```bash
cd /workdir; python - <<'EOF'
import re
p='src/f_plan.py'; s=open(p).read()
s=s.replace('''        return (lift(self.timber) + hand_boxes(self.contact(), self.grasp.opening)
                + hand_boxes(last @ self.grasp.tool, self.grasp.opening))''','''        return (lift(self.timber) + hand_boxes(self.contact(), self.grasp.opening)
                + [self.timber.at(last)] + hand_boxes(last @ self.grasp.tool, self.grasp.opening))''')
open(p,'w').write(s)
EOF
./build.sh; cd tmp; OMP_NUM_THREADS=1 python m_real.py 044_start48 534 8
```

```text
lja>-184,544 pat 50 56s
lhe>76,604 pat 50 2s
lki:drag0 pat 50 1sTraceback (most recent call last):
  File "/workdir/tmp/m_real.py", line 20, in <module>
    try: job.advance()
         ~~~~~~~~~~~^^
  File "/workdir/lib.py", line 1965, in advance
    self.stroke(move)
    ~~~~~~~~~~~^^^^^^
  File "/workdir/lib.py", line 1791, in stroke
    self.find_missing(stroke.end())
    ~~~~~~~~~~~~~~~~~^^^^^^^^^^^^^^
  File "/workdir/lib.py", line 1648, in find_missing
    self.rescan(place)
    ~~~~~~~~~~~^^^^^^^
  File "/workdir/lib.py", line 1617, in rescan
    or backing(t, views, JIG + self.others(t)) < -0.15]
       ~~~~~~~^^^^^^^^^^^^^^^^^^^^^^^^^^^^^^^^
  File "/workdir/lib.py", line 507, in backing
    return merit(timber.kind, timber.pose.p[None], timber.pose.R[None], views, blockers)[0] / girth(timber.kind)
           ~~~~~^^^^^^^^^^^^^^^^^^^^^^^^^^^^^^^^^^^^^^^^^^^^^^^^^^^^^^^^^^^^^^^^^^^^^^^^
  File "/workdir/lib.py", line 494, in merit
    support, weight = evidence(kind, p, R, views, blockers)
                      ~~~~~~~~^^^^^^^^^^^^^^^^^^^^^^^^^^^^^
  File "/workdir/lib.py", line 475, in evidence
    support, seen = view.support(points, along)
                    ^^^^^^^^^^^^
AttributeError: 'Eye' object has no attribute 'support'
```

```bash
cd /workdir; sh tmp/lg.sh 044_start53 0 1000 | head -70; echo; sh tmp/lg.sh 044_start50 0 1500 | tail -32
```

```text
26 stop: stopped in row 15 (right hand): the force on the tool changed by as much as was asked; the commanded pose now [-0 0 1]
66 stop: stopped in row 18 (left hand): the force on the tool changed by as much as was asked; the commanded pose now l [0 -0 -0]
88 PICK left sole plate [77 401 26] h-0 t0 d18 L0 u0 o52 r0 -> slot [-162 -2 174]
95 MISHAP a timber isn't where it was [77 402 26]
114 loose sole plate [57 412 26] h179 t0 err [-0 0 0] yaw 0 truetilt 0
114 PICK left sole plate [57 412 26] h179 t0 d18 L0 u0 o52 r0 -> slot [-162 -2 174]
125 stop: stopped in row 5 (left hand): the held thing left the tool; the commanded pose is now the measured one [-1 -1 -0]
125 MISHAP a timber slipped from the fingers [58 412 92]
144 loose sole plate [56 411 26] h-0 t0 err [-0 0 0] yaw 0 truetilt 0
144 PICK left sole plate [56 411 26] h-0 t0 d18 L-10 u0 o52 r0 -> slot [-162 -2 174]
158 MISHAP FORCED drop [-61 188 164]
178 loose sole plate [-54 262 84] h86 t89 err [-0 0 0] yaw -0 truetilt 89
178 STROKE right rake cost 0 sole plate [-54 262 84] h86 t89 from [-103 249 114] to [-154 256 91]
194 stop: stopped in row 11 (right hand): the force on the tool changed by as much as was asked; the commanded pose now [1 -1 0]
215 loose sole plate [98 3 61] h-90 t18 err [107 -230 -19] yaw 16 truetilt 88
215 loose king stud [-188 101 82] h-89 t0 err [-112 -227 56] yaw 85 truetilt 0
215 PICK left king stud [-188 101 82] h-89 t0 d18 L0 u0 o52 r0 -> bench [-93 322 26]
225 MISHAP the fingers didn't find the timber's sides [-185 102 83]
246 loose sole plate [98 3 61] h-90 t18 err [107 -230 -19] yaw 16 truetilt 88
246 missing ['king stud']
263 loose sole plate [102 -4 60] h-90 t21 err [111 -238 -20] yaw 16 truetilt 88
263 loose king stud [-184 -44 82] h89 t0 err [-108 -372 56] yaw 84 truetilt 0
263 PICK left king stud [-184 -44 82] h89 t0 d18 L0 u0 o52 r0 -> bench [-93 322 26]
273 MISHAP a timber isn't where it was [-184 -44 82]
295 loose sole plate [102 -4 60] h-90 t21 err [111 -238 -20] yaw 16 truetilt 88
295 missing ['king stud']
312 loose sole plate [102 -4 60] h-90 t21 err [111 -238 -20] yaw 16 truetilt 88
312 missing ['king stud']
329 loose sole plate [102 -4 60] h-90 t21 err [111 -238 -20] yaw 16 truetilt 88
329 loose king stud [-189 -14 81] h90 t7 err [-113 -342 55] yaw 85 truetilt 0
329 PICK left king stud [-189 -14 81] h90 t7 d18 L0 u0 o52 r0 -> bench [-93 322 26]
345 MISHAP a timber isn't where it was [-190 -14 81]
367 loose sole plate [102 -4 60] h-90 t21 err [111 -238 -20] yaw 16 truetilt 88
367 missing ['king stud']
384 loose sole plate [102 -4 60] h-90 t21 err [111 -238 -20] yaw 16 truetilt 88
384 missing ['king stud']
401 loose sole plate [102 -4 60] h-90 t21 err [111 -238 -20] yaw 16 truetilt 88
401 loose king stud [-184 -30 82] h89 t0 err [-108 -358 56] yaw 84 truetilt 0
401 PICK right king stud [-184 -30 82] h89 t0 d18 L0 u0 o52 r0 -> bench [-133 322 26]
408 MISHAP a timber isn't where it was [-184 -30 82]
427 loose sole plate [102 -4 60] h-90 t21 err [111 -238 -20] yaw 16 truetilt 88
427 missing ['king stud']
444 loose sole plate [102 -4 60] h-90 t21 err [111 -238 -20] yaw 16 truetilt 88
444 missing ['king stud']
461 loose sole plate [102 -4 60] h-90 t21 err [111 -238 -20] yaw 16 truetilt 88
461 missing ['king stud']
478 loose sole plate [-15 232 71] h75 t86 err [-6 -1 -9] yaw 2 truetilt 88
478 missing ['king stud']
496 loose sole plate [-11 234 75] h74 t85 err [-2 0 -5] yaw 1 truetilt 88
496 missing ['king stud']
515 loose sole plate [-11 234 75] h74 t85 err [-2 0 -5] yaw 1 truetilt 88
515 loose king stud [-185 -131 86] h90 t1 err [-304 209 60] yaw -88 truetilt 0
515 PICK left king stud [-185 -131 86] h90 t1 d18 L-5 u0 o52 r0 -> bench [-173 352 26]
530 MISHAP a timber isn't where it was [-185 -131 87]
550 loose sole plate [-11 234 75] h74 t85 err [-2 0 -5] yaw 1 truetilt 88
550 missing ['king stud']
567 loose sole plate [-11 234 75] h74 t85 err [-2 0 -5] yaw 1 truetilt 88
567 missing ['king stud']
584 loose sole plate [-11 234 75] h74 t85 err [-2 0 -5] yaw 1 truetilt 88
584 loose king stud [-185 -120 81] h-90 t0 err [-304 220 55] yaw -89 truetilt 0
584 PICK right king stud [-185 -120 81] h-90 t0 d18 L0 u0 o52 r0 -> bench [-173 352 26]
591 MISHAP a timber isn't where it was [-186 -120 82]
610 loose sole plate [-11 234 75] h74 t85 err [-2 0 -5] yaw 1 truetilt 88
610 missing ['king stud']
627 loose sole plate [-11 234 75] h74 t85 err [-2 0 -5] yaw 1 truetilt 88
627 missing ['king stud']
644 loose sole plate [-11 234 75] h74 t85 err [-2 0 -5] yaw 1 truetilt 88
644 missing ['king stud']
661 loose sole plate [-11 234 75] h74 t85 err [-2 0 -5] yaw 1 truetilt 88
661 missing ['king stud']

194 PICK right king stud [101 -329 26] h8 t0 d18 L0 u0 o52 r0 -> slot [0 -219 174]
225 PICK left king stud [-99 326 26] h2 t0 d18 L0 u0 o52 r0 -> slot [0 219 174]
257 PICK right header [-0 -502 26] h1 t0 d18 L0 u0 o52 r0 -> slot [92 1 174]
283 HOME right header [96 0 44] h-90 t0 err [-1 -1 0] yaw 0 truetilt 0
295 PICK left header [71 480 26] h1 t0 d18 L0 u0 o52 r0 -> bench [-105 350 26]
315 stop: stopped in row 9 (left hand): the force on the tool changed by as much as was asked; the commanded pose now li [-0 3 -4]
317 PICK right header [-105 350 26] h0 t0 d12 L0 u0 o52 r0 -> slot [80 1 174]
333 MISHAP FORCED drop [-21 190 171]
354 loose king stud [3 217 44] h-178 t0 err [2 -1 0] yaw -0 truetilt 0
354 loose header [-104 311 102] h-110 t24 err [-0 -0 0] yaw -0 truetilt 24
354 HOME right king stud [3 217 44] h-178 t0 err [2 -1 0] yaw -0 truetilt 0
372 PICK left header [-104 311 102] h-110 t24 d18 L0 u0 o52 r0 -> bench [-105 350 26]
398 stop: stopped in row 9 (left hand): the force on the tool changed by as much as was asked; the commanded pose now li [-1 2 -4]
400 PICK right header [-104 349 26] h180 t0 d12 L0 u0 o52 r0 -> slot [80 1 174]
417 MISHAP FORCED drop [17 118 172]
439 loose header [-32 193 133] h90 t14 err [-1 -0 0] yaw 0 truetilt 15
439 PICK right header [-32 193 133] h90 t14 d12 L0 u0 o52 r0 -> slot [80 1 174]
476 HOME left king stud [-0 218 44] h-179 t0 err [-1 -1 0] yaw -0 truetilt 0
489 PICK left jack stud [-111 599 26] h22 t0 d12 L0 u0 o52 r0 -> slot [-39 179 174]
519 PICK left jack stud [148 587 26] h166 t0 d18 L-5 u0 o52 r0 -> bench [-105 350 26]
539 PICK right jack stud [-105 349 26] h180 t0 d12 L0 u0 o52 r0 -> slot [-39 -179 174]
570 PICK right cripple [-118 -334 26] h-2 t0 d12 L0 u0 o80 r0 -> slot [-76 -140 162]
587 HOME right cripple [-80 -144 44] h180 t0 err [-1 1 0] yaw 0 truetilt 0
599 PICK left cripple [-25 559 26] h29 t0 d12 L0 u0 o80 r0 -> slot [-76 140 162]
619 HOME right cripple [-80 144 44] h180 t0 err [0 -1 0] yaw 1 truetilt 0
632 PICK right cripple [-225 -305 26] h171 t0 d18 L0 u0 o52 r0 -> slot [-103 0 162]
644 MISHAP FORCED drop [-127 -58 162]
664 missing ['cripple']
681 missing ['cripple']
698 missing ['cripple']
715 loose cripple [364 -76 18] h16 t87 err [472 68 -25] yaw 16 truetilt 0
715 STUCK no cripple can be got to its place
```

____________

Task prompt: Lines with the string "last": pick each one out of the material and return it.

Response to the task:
                + hand_boxes(last @ self.grasp.tool, self.grasp.opening))''','''        return (lift(self.timber) + hand_boxes(self.contact(), self.grasp.opening)
                + [self.timber.at(last)] + hand_boxes(last @ self.grasp.tool, self.grasp.opening))''')
lki:drag0 pat 50 1sTraceback (most recent call last):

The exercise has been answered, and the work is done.